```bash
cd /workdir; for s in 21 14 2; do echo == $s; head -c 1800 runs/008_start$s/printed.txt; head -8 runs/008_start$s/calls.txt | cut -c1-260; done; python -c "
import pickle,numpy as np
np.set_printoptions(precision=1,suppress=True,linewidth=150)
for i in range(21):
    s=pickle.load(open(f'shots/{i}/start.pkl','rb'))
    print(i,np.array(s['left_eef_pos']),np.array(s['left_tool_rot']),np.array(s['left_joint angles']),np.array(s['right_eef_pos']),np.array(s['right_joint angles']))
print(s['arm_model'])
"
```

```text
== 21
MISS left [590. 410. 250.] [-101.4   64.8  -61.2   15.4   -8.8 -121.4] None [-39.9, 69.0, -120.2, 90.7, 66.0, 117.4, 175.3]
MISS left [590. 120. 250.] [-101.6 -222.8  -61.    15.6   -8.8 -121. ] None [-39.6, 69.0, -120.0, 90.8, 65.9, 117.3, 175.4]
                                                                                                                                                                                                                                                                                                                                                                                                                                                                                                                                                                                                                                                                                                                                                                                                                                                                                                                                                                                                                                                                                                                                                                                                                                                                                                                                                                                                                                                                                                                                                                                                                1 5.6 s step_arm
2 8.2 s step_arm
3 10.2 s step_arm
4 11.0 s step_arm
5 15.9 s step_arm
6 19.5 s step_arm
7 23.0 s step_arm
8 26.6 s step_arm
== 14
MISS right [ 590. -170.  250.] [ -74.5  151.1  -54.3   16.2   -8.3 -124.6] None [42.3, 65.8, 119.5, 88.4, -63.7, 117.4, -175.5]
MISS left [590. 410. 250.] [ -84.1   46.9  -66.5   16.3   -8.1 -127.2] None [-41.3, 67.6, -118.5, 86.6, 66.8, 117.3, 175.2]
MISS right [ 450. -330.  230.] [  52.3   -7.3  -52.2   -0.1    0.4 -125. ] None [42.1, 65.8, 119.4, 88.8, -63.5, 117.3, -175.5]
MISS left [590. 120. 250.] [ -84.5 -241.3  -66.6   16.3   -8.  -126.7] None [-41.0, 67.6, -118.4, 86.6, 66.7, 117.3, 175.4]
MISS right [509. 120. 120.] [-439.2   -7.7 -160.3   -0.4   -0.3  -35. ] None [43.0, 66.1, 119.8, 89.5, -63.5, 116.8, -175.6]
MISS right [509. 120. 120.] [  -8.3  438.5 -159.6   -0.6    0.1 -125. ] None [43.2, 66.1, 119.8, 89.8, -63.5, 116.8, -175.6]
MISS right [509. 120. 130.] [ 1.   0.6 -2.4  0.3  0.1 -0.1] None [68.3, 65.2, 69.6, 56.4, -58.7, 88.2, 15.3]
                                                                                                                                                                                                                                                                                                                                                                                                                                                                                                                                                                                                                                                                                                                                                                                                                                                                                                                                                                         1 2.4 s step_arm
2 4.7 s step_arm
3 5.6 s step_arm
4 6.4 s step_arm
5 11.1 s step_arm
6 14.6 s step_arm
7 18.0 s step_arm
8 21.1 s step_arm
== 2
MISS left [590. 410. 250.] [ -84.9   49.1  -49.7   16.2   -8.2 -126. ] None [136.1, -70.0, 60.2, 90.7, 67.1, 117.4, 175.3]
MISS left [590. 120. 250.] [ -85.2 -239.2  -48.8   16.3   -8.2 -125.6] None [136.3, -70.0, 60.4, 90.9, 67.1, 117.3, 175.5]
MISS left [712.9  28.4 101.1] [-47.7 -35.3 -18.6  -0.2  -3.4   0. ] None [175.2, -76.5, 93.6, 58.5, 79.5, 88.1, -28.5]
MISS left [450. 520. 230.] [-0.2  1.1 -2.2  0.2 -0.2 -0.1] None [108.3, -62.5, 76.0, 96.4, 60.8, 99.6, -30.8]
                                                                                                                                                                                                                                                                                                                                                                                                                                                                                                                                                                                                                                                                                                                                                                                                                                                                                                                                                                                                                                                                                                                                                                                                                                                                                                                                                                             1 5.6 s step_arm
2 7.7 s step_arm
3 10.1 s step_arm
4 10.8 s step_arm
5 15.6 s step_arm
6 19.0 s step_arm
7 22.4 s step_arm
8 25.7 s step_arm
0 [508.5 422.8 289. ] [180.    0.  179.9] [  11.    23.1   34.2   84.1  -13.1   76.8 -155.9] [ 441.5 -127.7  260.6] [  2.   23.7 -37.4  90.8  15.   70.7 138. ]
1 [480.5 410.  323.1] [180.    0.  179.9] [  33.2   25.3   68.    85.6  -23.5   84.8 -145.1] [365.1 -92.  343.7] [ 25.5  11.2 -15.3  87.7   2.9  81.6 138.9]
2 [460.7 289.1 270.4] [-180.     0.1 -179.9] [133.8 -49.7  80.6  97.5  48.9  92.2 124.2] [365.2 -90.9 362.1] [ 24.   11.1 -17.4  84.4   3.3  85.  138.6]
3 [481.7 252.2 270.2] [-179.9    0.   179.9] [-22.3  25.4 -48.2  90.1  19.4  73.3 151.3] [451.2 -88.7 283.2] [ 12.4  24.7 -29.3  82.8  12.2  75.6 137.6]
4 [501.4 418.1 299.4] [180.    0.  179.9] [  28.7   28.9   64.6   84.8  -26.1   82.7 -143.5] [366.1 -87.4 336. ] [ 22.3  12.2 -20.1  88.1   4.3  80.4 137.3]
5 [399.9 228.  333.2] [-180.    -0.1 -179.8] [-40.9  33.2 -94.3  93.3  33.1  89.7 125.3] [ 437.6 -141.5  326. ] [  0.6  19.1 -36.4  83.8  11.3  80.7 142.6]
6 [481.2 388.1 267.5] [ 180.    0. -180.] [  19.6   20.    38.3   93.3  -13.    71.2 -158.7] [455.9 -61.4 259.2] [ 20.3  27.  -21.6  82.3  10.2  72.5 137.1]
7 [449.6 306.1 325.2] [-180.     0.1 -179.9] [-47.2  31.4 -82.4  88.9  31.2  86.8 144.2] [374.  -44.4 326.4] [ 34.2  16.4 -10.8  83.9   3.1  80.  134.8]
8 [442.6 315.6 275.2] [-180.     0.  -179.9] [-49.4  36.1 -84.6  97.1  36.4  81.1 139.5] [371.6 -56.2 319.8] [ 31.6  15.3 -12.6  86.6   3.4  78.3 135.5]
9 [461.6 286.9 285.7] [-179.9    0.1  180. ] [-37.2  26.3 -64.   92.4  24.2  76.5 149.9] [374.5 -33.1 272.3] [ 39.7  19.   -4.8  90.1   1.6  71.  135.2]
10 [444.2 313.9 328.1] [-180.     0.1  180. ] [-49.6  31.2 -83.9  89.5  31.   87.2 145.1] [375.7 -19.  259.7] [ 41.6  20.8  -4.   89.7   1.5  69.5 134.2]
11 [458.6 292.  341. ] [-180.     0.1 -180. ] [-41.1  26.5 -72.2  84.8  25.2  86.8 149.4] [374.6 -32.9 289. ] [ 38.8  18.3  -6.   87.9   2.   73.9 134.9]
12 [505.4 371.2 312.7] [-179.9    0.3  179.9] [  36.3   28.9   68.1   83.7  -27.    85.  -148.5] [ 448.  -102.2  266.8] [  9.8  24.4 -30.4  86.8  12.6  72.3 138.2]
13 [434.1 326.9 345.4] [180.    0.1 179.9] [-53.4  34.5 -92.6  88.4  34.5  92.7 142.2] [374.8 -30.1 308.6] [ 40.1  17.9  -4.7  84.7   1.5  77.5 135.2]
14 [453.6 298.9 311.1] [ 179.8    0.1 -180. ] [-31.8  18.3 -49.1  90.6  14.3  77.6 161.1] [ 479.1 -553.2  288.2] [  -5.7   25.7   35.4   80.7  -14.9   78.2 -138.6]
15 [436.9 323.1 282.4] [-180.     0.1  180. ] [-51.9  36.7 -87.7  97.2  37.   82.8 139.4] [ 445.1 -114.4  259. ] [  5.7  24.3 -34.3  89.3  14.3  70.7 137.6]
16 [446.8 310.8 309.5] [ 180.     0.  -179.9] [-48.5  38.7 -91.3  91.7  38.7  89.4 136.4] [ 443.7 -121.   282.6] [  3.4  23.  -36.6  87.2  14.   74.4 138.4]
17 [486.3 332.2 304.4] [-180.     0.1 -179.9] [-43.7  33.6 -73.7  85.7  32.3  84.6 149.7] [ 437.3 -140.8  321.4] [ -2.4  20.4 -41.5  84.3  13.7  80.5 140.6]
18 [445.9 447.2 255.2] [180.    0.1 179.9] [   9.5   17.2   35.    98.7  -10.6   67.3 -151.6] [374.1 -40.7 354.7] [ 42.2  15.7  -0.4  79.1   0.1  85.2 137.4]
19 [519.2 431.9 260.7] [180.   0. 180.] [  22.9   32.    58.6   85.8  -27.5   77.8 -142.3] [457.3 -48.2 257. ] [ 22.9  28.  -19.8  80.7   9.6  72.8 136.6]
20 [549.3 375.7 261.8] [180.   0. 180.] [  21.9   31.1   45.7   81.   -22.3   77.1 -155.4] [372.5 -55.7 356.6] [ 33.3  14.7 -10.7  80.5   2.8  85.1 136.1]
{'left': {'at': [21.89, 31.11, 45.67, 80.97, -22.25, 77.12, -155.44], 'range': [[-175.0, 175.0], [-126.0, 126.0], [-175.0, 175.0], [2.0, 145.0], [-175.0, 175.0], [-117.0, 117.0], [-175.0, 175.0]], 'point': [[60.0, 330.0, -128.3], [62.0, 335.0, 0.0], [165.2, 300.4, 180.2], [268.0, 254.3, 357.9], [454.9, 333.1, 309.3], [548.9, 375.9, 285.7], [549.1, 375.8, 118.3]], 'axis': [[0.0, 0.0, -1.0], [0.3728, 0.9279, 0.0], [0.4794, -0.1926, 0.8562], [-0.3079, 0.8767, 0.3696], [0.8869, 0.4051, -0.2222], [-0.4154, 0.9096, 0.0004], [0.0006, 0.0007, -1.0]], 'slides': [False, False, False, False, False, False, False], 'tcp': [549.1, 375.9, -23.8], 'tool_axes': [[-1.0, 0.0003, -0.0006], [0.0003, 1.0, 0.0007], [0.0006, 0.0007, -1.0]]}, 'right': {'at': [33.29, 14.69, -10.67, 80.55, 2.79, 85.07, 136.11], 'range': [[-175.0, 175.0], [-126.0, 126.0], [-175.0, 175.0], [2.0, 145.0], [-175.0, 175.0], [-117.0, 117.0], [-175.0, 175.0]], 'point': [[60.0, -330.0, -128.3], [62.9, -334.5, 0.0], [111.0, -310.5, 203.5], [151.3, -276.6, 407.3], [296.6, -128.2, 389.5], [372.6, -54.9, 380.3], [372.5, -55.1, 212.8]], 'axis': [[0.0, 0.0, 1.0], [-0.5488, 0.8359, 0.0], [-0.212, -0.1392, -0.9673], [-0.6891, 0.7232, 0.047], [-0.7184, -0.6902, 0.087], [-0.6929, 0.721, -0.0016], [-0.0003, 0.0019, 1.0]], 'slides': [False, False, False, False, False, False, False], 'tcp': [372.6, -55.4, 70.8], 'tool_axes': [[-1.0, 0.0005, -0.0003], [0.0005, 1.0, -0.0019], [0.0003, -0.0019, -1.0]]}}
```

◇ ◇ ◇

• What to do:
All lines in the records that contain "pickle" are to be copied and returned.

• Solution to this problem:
import pickle,numpy as np
    s=pickle.load(open(f'shots/{i}/start.pkl','rb'))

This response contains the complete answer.